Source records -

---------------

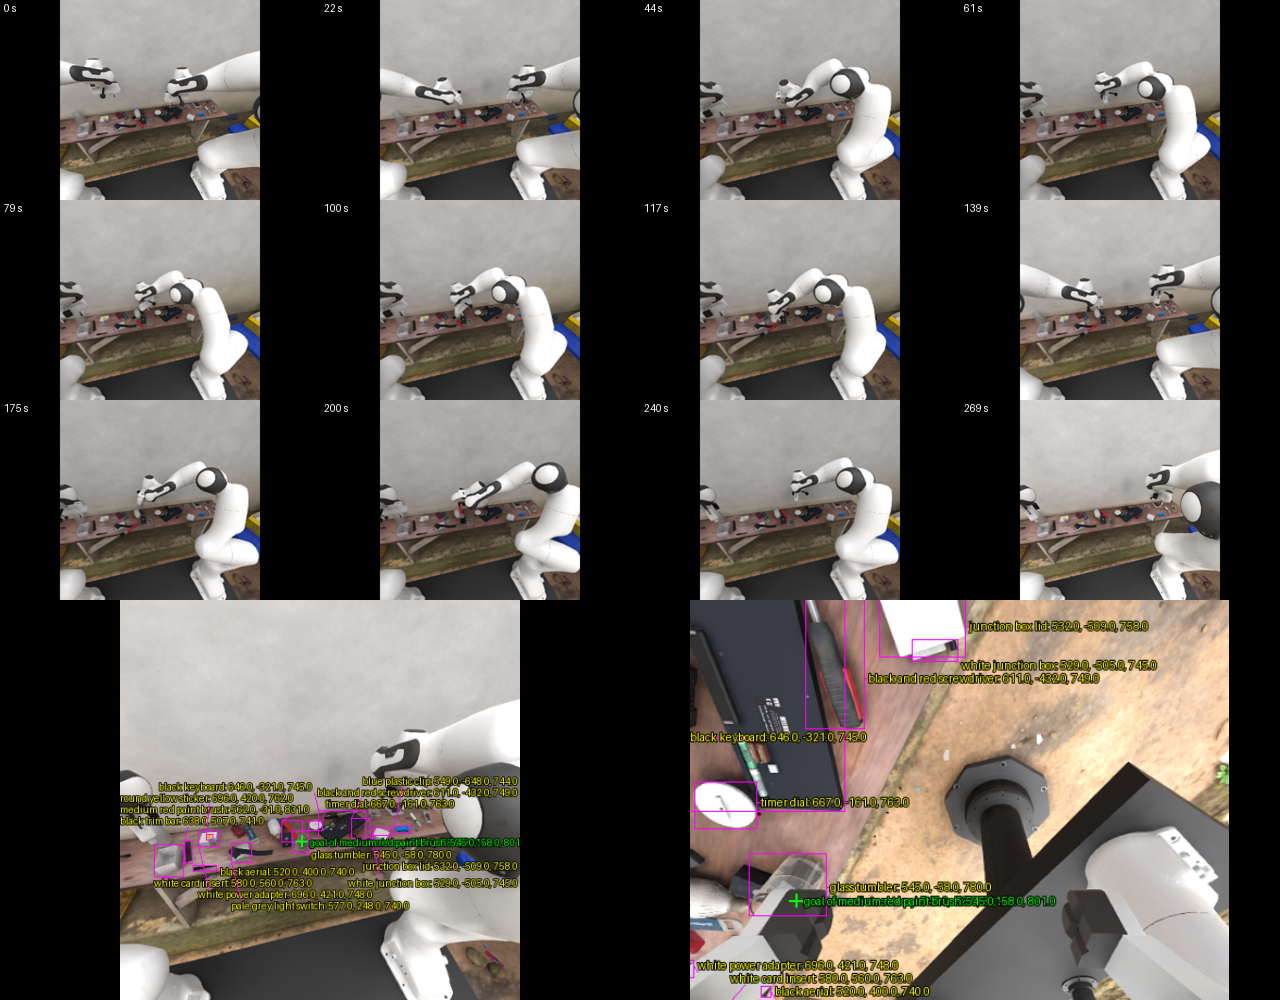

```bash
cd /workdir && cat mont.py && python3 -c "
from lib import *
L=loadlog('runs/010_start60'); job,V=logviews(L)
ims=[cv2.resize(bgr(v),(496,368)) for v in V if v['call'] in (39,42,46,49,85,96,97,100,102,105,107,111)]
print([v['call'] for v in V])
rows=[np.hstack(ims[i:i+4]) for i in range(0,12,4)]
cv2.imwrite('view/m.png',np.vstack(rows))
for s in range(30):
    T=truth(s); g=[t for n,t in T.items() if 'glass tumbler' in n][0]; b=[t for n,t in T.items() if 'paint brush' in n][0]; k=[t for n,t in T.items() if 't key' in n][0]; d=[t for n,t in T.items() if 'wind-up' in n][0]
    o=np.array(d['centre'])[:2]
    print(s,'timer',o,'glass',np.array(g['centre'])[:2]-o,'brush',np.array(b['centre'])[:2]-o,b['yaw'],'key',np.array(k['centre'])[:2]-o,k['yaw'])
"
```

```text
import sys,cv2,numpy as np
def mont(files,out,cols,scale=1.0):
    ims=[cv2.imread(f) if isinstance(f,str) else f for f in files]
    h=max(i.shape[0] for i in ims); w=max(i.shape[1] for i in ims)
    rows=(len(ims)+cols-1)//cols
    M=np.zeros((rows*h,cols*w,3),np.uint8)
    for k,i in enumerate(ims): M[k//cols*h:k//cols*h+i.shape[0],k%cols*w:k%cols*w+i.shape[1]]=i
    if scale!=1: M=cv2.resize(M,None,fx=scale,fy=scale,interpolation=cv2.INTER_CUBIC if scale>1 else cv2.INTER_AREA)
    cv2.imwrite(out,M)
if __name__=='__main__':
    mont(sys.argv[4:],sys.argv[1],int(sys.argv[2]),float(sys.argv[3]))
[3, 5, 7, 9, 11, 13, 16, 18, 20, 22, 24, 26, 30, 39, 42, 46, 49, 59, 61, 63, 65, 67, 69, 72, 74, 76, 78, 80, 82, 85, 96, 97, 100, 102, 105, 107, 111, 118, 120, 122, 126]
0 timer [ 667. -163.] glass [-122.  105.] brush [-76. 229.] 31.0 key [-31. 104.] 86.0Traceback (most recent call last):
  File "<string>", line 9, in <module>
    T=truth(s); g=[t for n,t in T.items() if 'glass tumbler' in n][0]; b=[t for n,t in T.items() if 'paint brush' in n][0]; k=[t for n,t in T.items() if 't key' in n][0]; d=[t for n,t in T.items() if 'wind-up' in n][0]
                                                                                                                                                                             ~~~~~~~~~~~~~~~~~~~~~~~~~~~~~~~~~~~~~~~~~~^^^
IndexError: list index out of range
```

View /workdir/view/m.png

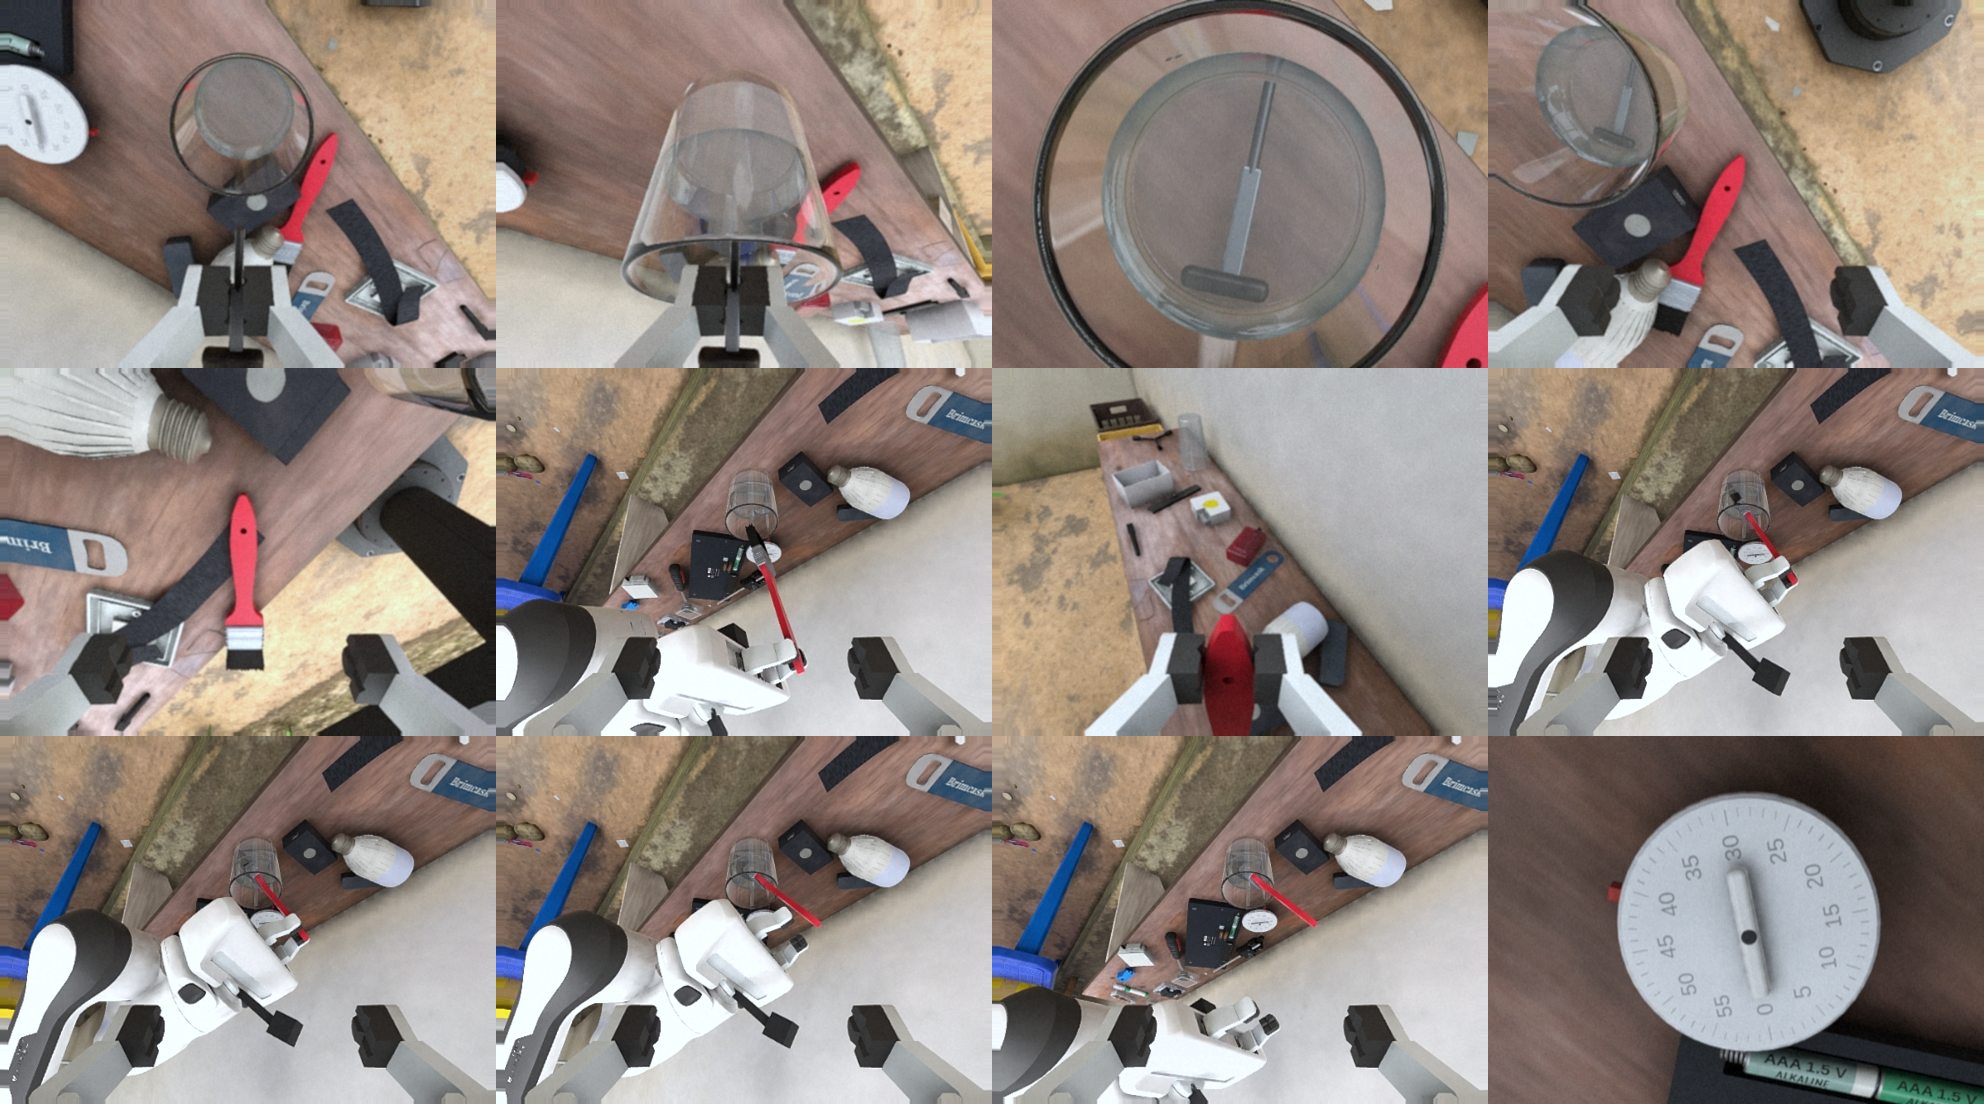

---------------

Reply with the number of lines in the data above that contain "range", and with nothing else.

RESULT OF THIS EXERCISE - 3